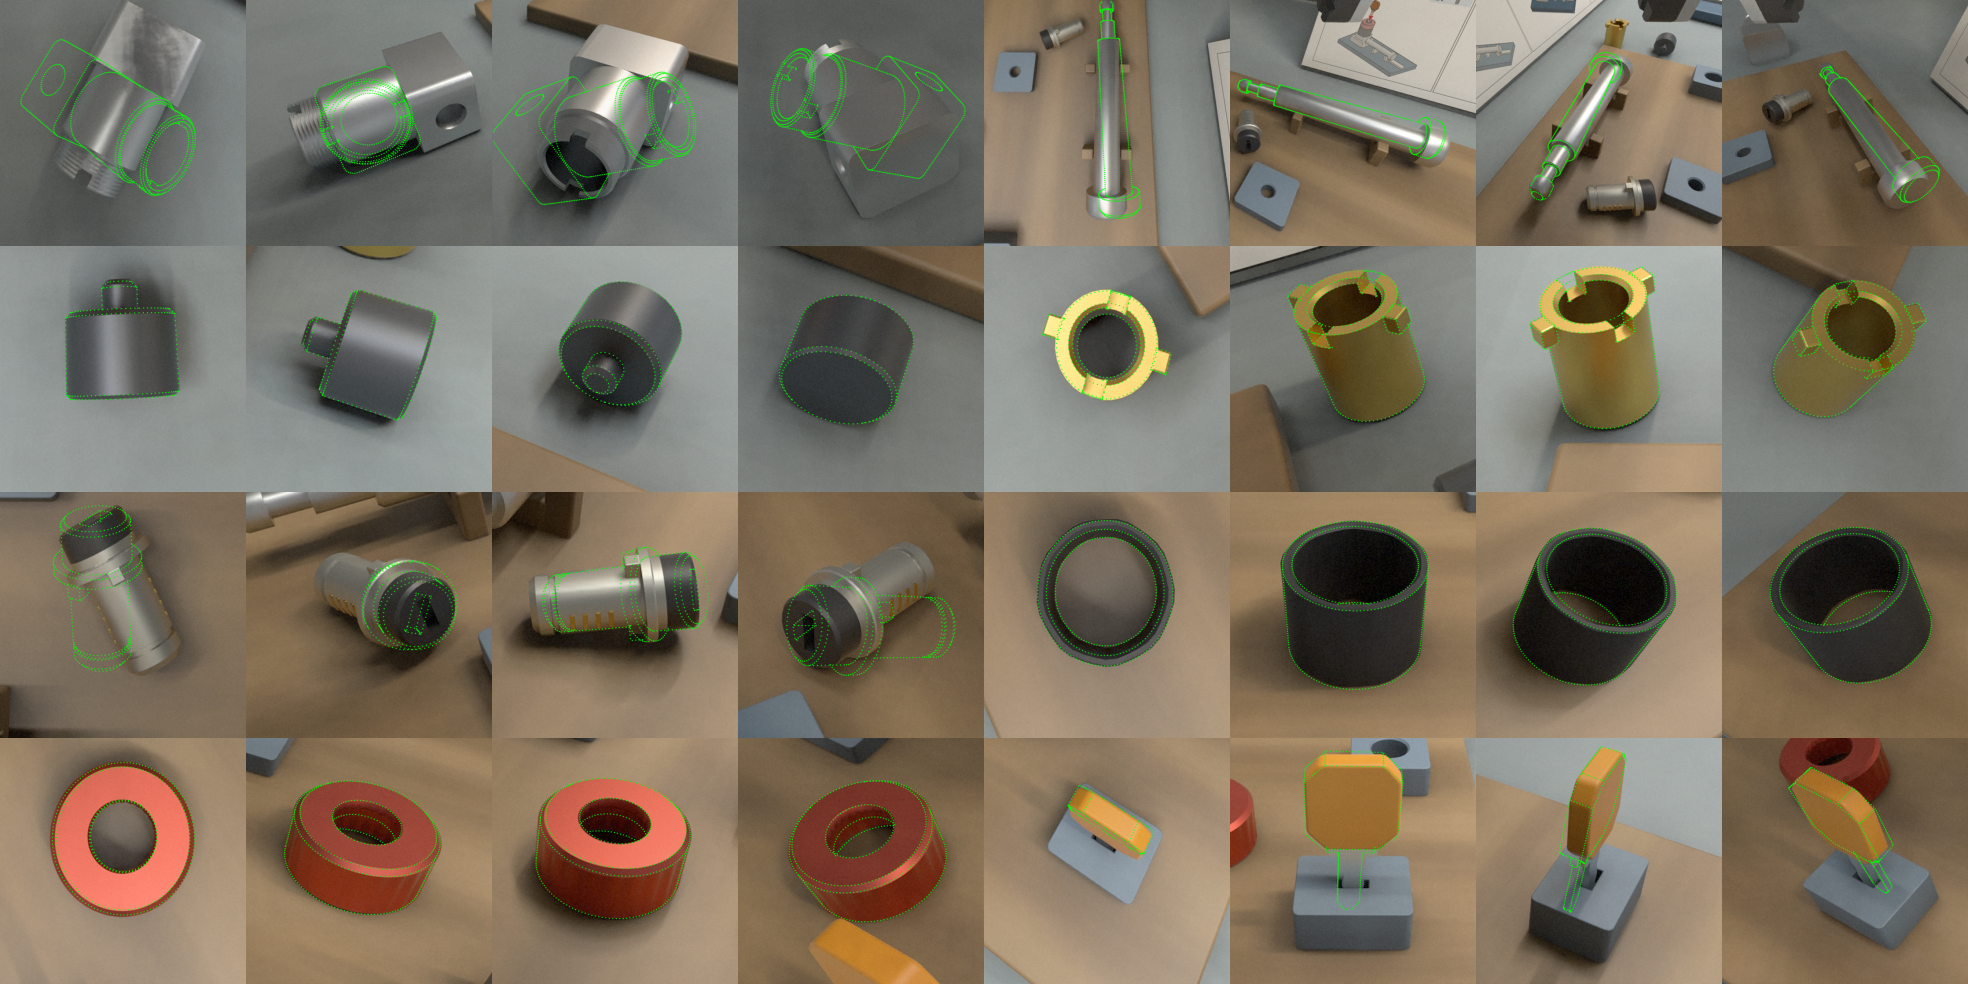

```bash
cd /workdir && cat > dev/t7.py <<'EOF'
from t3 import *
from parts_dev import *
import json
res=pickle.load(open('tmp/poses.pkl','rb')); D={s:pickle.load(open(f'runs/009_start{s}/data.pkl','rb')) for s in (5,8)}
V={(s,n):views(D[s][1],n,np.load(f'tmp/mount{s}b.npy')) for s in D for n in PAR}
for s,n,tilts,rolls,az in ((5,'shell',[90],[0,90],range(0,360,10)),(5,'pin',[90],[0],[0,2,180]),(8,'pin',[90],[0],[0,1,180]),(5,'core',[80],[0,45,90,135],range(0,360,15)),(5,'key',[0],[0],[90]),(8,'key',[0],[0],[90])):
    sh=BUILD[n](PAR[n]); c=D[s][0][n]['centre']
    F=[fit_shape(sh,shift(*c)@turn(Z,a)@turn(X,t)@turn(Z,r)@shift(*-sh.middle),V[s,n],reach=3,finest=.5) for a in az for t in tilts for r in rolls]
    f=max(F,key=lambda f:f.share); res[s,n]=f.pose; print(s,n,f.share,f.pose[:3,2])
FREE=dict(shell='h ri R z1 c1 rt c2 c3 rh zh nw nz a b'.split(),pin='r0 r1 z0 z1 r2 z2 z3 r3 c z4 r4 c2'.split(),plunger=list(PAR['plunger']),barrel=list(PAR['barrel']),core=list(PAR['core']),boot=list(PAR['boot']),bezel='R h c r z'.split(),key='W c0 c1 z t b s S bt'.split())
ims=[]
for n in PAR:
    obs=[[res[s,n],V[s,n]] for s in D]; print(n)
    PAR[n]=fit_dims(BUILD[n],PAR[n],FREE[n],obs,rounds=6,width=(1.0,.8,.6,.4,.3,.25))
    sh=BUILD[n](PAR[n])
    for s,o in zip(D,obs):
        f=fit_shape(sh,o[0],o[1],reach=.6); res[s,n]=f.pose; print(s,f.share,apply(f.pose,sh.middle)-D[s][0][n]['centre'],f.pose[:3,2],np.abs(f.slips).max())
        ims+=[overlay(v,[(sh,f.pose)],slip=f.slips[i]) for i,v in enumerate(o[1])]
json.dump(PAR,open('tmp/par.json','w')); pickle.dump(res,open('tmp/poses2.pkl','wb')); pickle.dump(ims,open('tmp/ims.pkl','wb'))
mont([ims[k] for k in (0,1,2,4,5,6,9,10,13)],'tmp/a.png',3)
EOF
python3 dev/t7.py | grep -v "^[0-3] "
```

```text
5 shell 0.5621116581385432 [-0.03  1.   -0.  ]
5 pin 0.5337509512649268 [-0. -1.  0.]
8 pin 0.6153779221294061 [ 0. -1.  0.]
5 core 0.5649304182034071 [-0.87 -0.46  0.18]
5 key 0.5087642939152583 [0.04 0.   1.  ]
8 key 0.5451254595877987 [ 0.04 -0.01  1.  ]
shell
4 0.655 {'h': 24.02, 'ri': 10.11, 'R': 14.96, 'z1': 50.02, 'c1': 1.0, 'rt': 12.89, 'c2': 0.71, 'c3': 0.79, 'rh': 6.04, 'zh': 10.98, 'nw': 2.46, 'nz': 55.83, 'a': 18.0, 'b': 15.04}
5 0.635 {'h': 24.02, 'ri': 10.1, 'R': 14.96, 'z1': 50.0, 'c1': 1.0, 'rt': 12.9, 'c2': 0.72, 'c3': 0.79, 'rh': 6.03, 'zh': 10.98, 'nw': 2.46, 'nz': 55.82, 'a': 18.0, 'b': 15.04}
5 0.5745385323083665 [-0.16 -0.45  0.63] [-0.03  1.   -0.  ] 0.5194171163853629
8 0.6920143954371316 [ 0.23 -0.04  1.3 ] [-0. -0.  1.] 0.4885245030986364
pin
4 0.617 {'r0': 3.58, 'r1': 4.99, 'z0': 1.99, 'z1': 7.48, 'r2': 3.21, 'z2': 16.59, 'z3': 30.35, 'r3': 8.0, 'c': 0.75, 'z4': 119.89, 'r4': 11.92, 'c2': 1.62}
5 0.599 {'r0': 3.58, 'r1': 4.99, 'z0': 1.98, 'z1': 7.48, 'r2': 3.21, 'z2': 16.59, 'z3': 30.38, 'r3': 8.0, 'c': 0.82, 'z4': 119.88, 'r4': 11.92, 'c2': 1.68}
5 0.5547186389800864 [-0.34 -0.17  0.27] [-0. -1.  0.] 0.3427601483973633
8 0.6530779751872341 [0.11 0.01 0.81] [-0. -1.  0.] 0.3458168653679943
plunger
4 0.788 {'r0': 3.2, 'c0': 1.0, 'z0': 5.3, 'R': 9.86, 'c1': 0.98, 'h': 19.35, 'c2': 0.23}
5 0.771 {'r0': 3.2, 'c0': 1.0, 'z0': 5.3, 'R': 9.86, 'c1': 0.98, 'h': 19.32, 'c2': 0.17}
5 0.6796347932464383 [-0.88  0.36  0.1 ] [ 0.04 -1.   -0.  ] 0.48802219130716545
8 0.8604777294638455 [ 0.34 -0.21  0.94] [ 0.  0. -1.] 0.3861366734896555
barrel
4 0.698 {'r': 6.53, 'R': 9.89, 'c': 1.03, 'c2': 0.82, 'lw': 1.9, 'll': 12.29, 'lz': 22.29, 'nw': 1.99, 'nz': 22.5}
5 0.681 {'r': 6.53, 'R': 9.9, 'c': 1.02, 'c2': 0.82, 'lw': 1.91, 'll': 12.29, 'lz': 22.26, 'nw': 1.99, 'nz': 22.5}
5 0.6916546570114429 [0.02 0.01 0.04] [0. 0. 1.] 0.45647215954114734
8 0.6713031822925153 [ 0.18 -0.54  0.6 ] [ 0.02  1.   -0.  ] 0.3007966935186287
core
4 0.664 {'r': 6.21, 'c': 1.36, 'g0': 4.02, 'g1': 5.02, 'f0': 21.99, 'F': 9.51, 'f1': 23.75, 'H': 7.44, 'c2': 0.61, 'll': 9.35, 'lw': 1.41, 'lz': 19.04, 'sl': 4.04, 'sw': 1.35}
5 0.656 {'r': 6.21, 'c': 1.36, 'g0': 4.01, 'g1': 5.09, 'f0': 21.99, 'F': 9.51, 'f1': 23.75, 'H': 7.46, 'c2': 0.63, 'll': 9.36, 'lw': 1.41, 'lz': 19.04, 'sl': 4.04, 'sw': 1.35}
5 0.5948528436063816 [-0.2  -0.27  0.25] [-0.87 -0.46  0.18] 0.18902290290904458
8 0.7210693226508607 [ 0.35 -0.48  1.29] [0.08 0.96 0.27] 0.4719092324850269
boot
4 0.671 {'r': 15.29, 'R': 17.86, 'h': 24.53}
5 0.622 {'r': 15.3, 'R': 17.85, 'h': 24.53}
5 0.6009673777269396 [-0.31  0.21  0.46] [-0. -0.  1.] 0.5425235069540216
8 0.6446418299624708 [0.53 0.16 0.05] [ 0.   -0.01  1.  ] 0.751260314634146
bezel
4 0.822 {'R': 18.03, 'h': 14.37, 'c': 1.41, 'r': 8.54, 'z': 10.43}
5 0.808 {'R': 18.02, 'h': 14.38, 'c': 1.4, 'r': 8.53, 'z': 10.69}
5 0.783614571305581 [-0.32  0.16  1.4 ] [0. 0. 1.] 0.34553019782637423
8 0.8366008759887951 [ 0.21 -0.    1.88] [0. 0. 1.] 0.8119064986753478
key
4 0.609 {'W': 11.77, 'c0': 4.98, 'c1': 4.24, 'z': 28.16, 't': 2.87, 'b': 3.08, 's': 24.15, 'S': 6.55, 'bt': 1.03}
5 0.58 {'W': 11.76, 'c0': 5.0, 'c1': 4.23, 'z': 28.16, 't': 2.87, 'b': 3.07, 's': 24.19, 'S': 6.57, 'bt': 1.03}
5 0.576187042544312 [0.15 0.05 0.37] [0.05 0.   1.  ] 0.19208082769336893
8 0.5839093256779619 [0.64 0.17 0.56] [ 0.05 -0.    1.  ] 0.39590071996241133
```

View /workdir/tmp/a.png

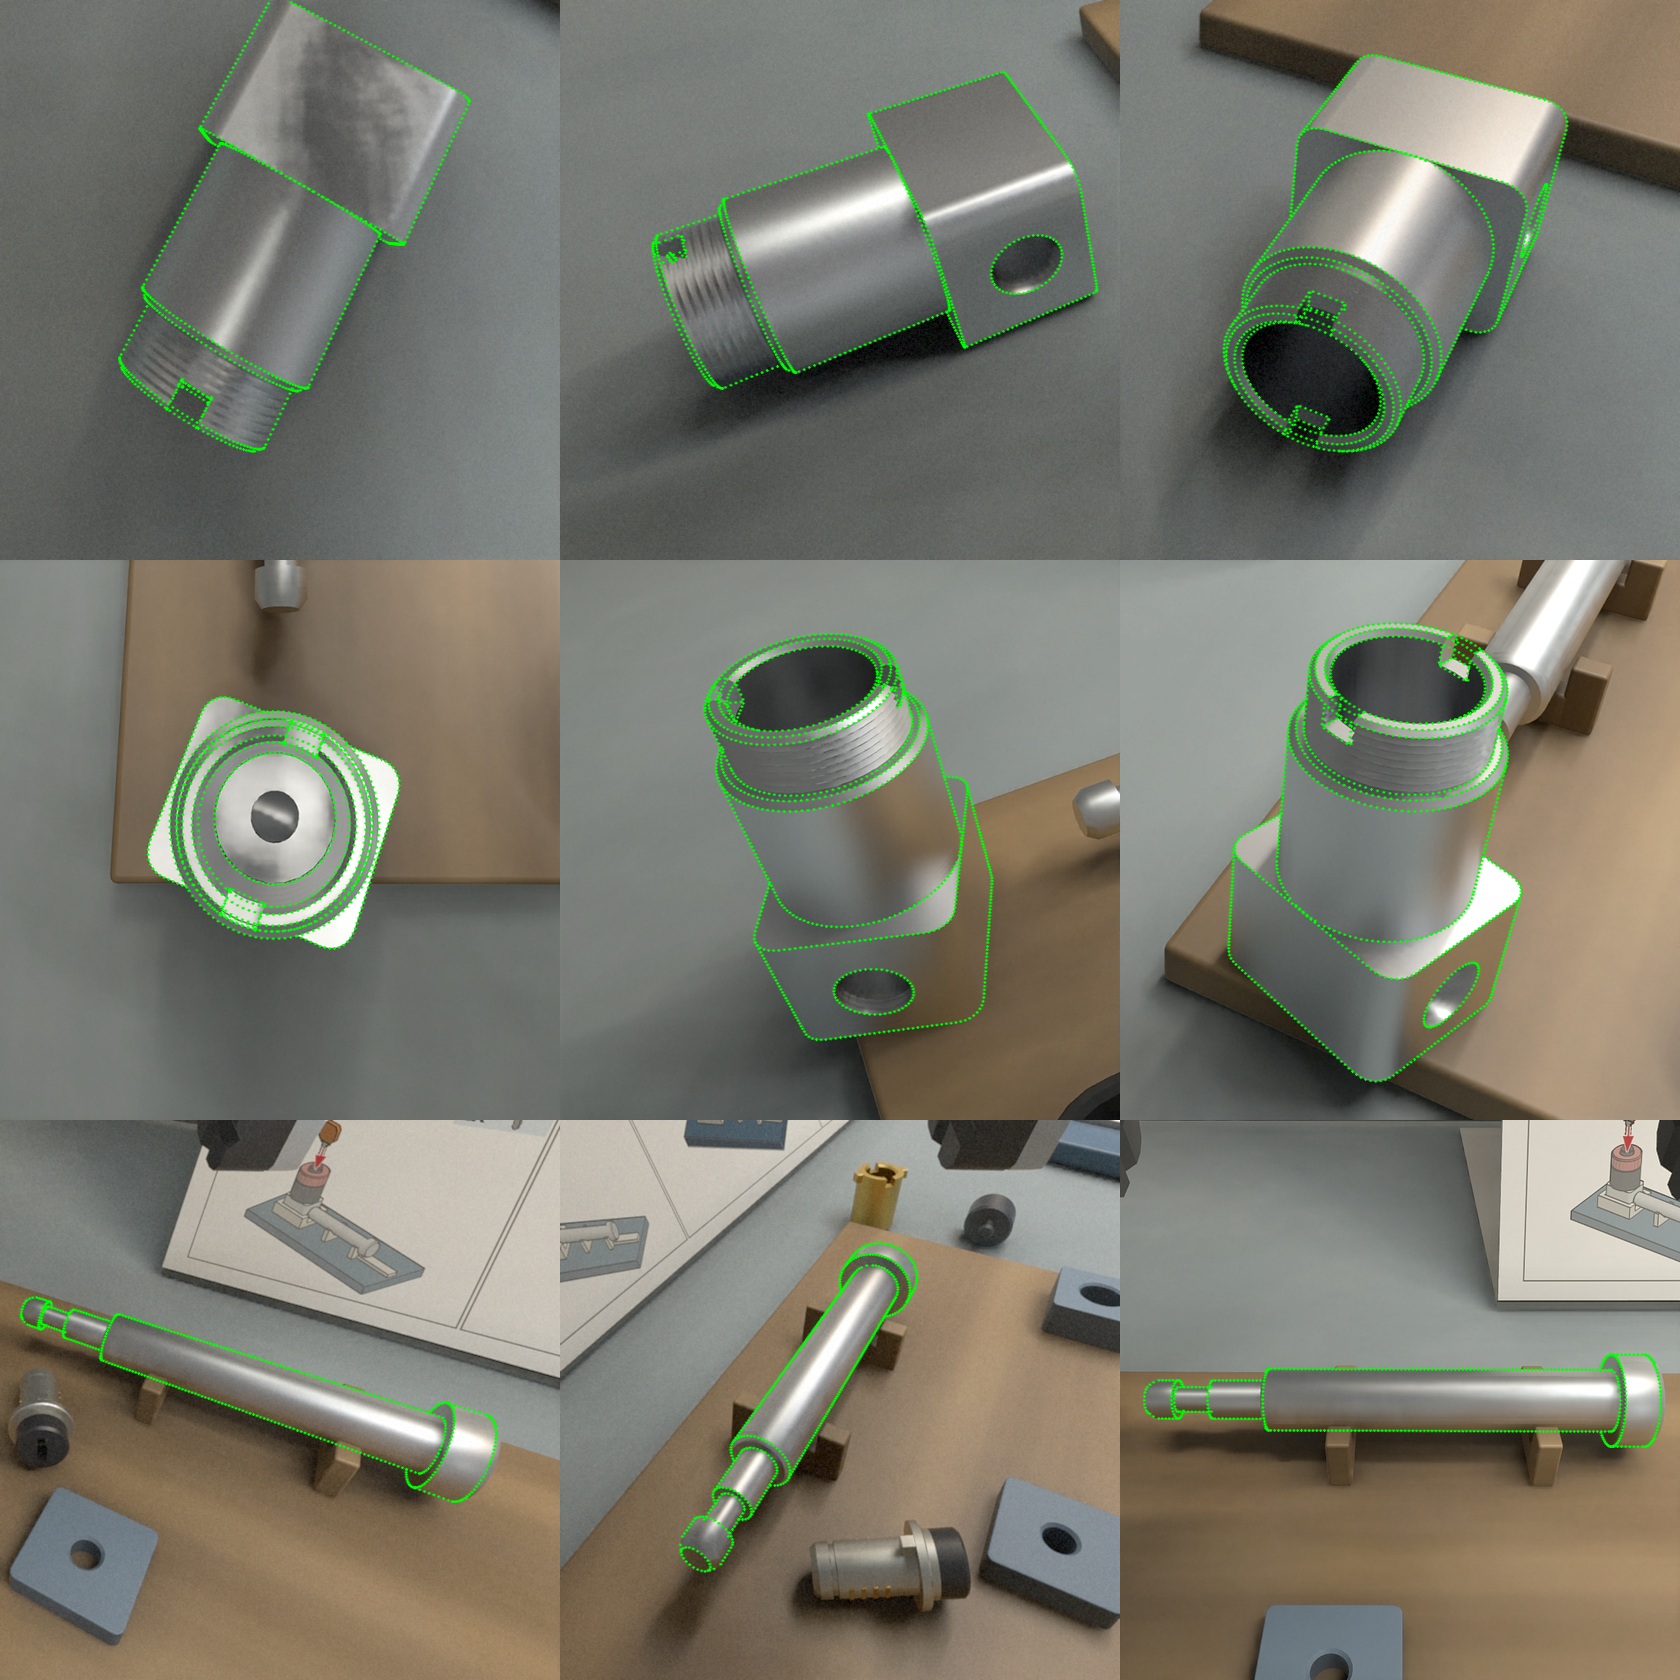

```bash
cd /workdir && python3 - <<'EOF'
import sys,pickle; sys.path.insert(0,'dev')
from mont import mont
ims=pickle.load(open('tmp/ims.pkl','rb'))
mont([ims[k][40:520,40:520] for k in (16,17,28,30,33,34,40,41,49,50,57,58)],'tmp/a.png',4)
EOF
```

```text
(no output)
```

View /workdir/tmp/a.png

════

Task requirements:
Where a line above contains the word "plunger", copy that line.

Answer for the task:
FREE=dict(shell='h ri R z1 c1 rt c2 c3 rh zh nw nz a b'.split(),pin='r0 r1 z0 z1 r2 z2 z3 r3 c z4 r4 c2'.split(),plunger=list(PAR['plunger']),barrel=list(PAR['barrel']),core=list(PAR['core']),boot=list(PAR['boot']),bezel='R h c r z'.split(),key='W c0 c1 z t b s S bt'.split())
plunger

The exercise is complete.